Hiking trail in New Zealand

Te Araroa (The Long Pathway) is New Zealand's long distance tramping route, stretching circa 3000 km along the length of the country's two main islands from Cape Reinga to Bluff. Officially opened in 2011, it is made up of a mixture of previously made tracks and walkways, new tracks, and link sections alongside roads. Tramping the full length of the trail generally takes three to six months.

==History==
The idea of a national walkway goes back to the 1970s, when it was first advocated for by the Federated Mountain Clubs of New Zealand. In 1975 the New Zealand Walkways Commission was established, but in 15 years made little progress. In 1994, journalist Geoff Chapple advocated for a New Zealand-long walking track, and founded Te Araroa Trust. Advocacy and negotiations for access continued, and by 2006 plans for the trail began being part of local government plans. The Government allocated $3.8 million for development of new sections of the trail on conservation land in 2007. The 3000 km route officially opened on 3 December 2011 after 10 years of work by hundreds of volunteers.

Since opening, new tracks have been created to alter the route, particularly to avoid road walking. These include the 10 km Escarpment Track, which opened in 2016, and a sealed track from Invercargill to Bluff is under construction. In its 2019 Strategic Plan, Te Araroa Trust said it intended to reduce the amount of road walking to 10% of the trail by 2022 and set a long-term goal to reduce it to under 5%. Parts have also been closed with detours set up, such as a section in the Bay of Islands which was closed due to erosion in 2019.

== The trail ==
Te Araroa stretches roughly 3000 km, varying in distance when sections are upgraded or otherwise changed. This is almost twice the straight-line distance from Cape Reinga to Bluff 1475 km. Tracks that cross privately owned land may be closed during lambing season, while others have been closed to people to protect kauri trees from kauri dieback.

The trail is a mix of tracks, including wilderness tracks, paths through paddocks, beaches, roads, and highways, as well as a section which is a river and must be kayaked. Many parts of the trail are challenging. In these sections, trip planning, river crossing and navigation skills are recommended, as well as a good level of fitness and heavy boots. Most through-hikers take between three and six months for a complete trip and 90% of those travel from north to south.

The trail has approximately 300 sections ranging from walks of one to two hours through to an approximately nine-day route in the South Island where most trampers haul large amounts of food and gear. About 60% of the trail crosses conservation land managed by the Department of Conservation. The remainder is mostly on privately owned land. There have been reports that some landowners have grown frustrated with the number of walkers, while many see it as a chance "be good neighbours and to bridge that rural-urban divide".
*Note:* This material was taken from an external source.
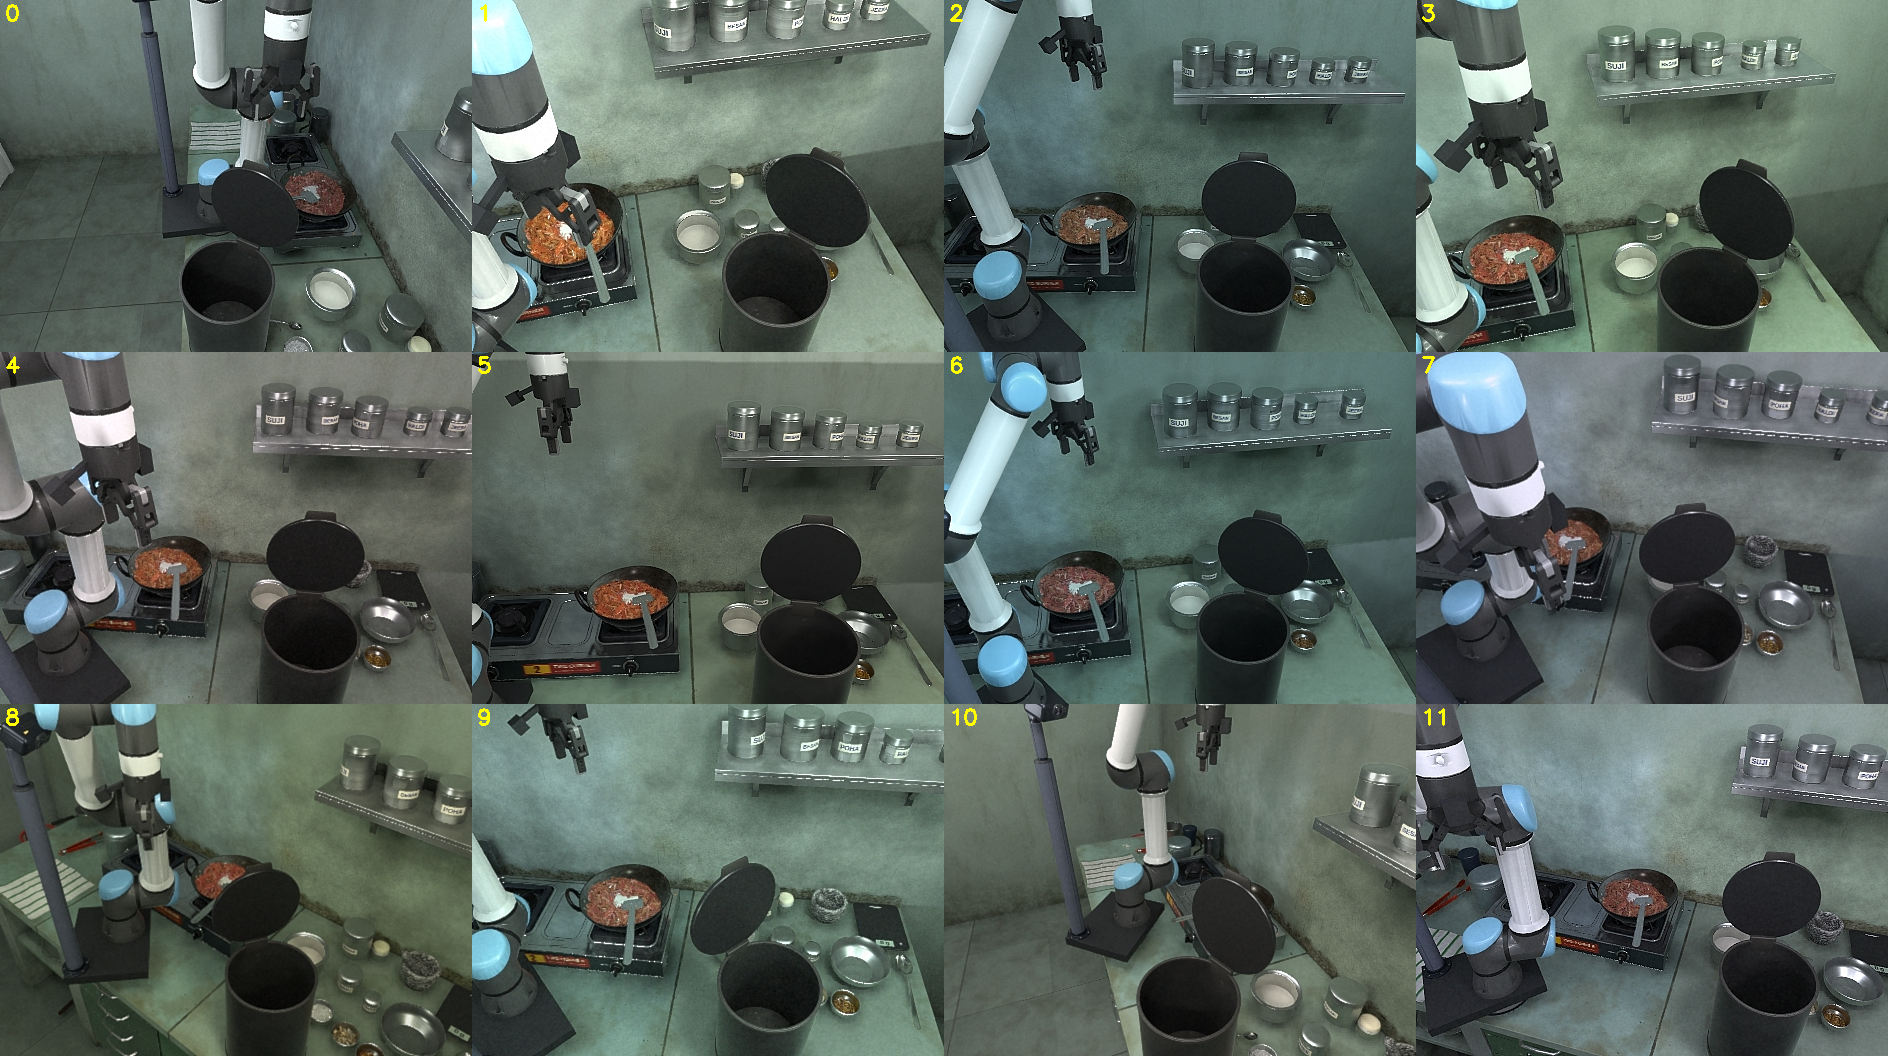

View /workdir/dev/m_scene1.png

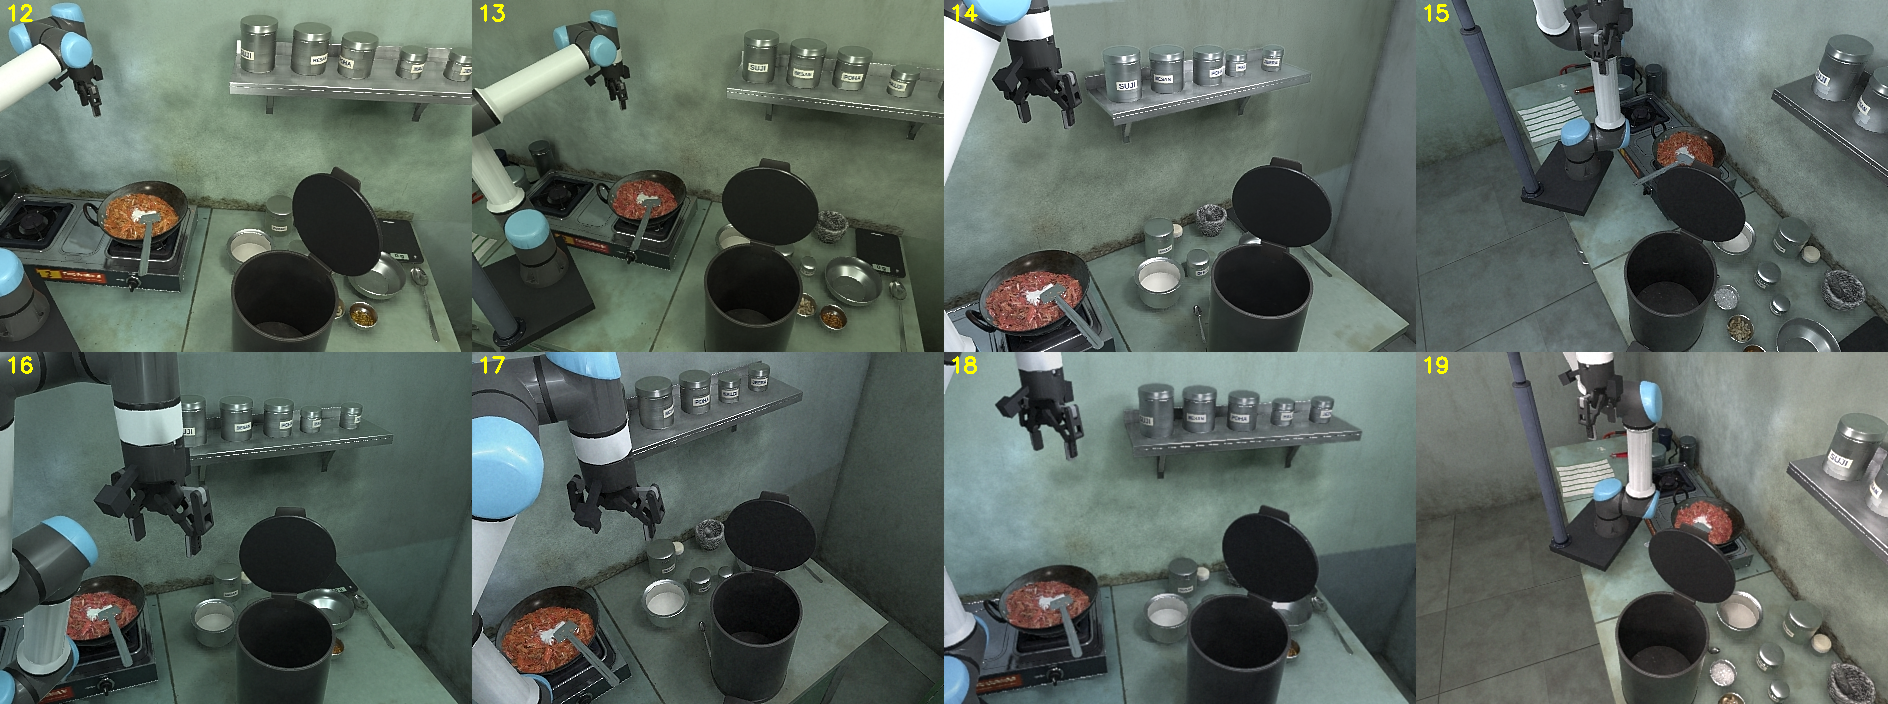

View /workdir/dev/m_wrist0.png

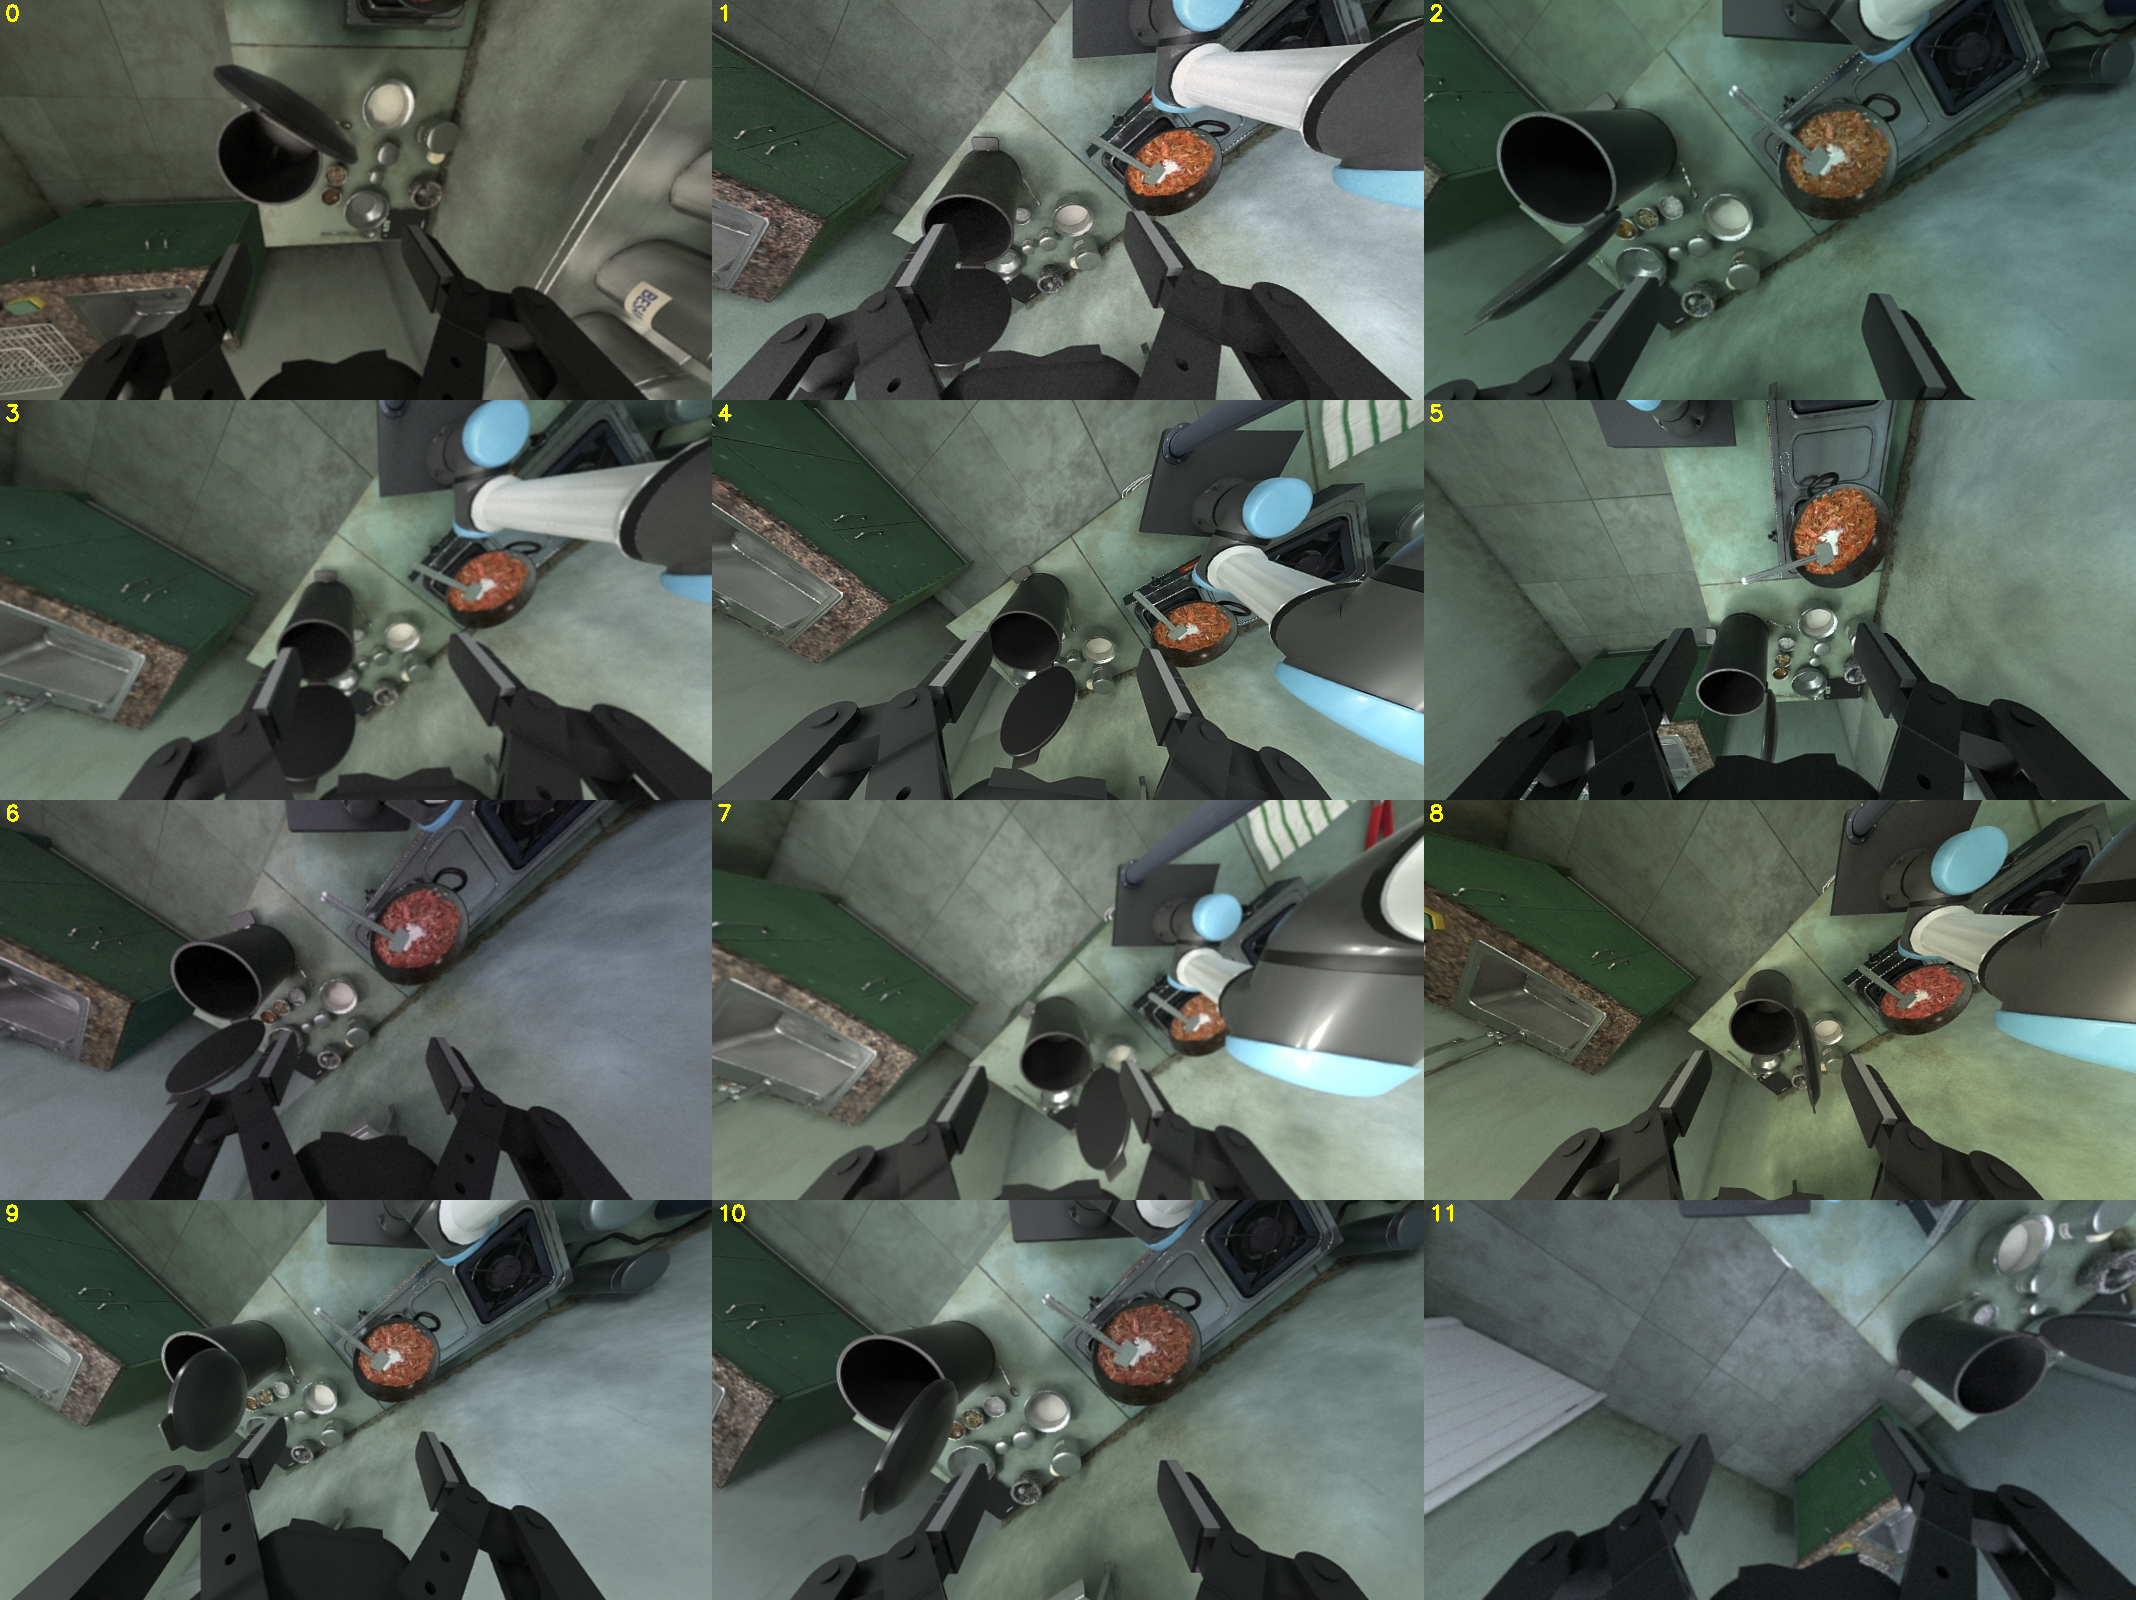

With the exception of a short section of the Queen Charlotte Track at the trail's northern terminus in the South Island, neither permit nor fee is required to walk Te Araroa. However, Te Araroa Trust requests a donation of $750 per person tramping the full trail, $400 for those walking one island only, and smaller amounts for section hikers. Through-hikers will also pay $118 for a six-month Department of Conservation Backcountry Hut Pass if they wish to sleep in New Zealand's extensive network of back-country huts.

==Usage==
Hundreds of thousands of people walk some part of Te Araroa each year, and in the 2018/19 summer the Te Araroa Trust counted 1200 through-walkers. This was up from 550 people attempting a through-hike in 2016–17, and 350 the year before. Sections of the track can see more traffic; for example, one section is seeing 70,000 to 80,000 people each year. In that example, the section is on private land.

Walkers often receive support from "Trail Angels" – volunteers living near the track who can provide places to sleep, showers, and food.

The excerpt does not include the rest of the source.